La vicenda si trascina da trent’anni: nel 1989 la Targen acquista l’area per demolire l’esistente e destinarla ad uso commerciale; assolti gli obblighi di legge, il rilascio della concessione doveva essere una formalità. Invece, si farà attendere 12 anni: «Rifiutarono perché a loro dire il progetto non rispettava la distanza dagli edifici confinanti, ma la convenzione parlava di aderenza ai confinanti e, ricorrendo al Tar, ottenemmo la concessione. Nessuna risposta, invece, è mai arrivata ai numerosi solleciti di consegna dell’area per urbanizzare il cortile e aprire il famoso varco, che si era reso necessario, perché nel frattempo il cancello, che era sempre rimasto aperto, venne chiuso».

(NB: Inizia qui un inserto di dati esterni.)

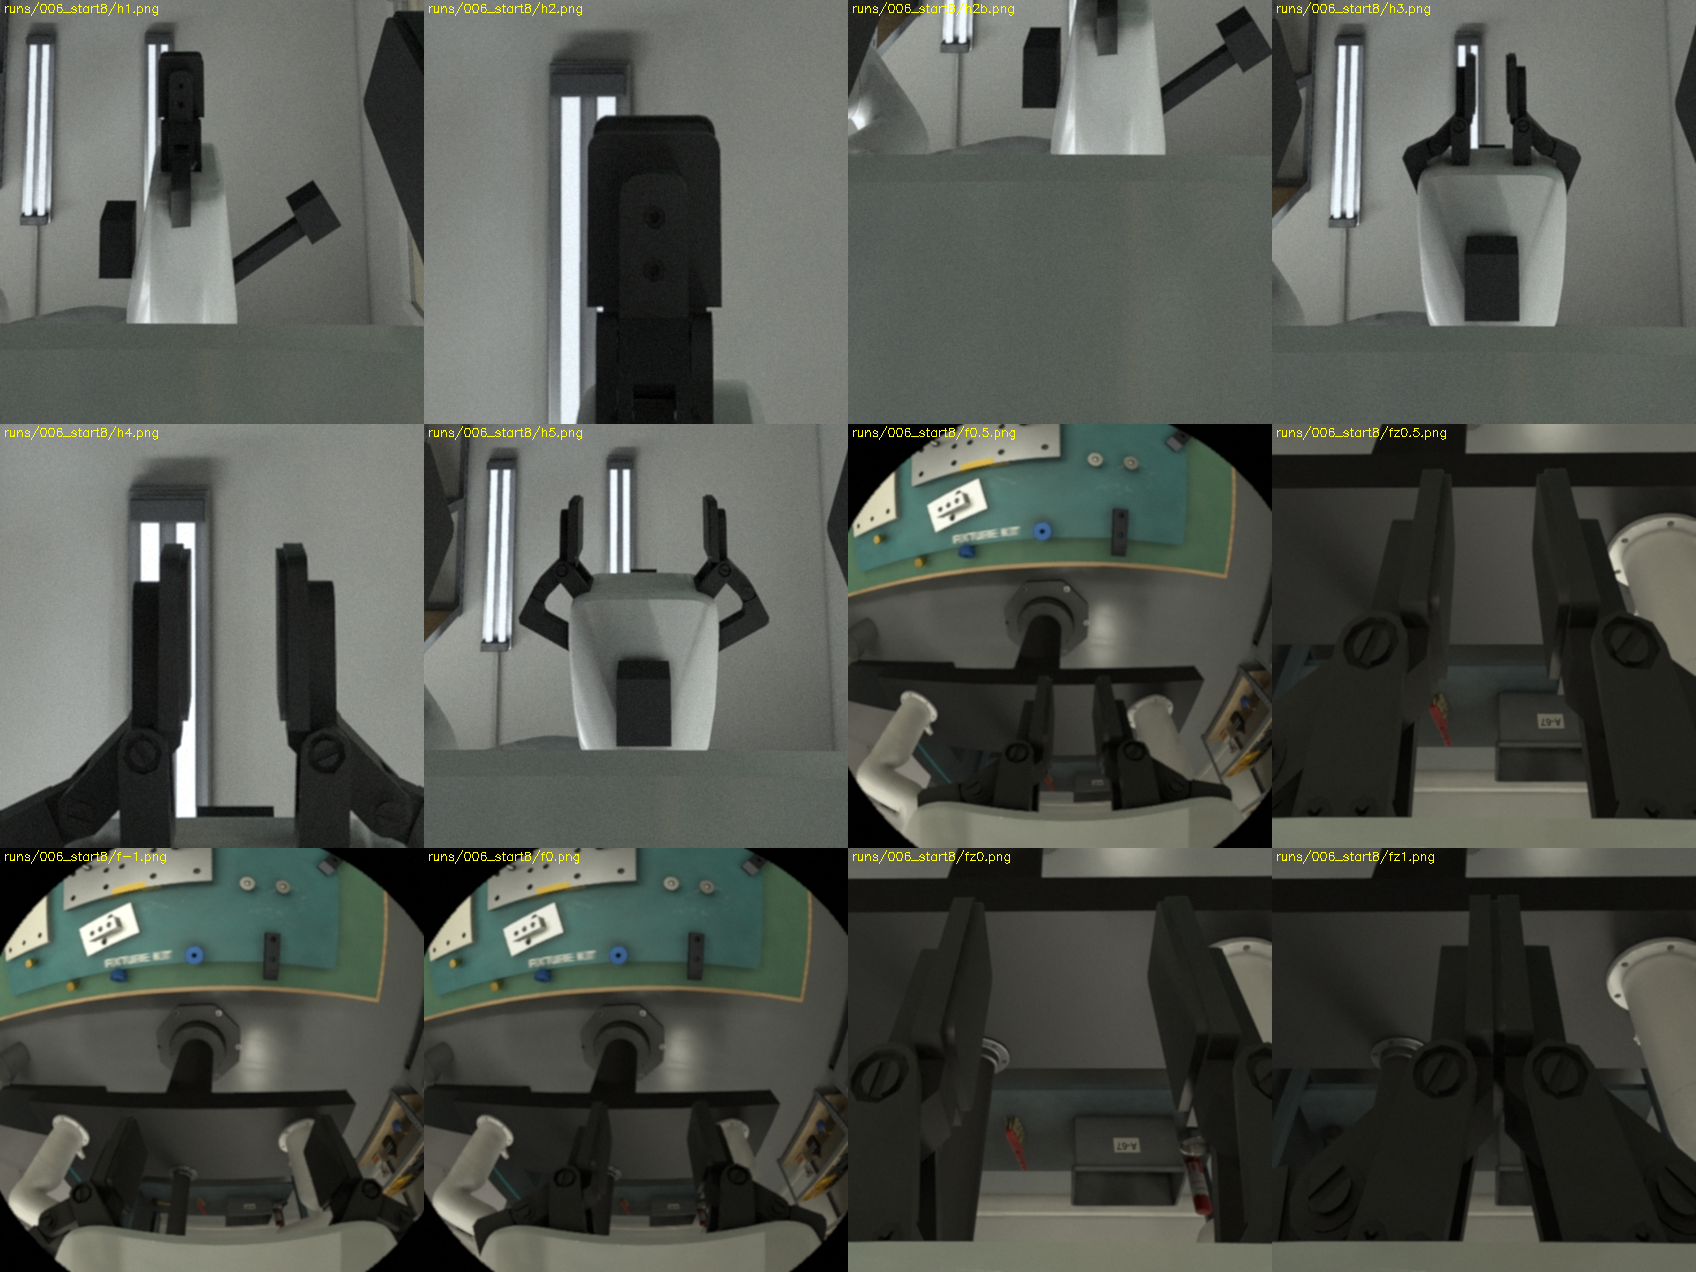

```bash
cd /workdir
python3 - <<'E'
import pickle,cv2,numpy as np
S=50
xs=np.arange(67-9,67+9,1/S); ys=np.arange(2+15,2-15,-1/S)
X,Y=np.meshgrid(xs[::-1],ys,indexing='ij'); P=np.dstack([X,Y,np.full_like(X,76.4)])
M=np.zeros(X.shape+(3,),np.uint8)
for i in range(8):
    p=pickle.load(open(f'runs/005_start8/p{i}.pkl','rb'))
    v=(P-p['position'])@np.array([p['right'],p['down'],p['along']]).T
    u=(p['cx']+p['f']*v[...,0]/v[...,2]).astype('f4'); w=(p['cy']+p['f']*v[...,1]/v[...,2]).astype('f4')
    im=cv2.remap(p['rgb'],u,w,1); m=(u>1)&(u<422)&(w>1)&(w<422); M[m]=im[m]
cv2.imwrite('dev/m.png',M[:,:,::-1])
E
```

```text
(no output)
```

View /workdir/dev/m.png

Come se non bastasse qualche anno fa si apre un nuovo contenzioso col Comune che intima il pagamento di una penale per non avere eseguito i lavori.
«Per dare una misura di quanto ci abbia rimesso dico solo che quel che comprai a 5 o 8 milioni di lire nell’88 lo sto svendendo a mille euro il metro quadro. Su dieci negozi, quattro sono ancora invenduti. Gli altri sei li regalerebbero». In quanto al degrado, sembra una barzelletta e invece: «È successo davvero che le nostre telecamere abbiano filmato un tizio nell’atto di defecare davanti a un negozio».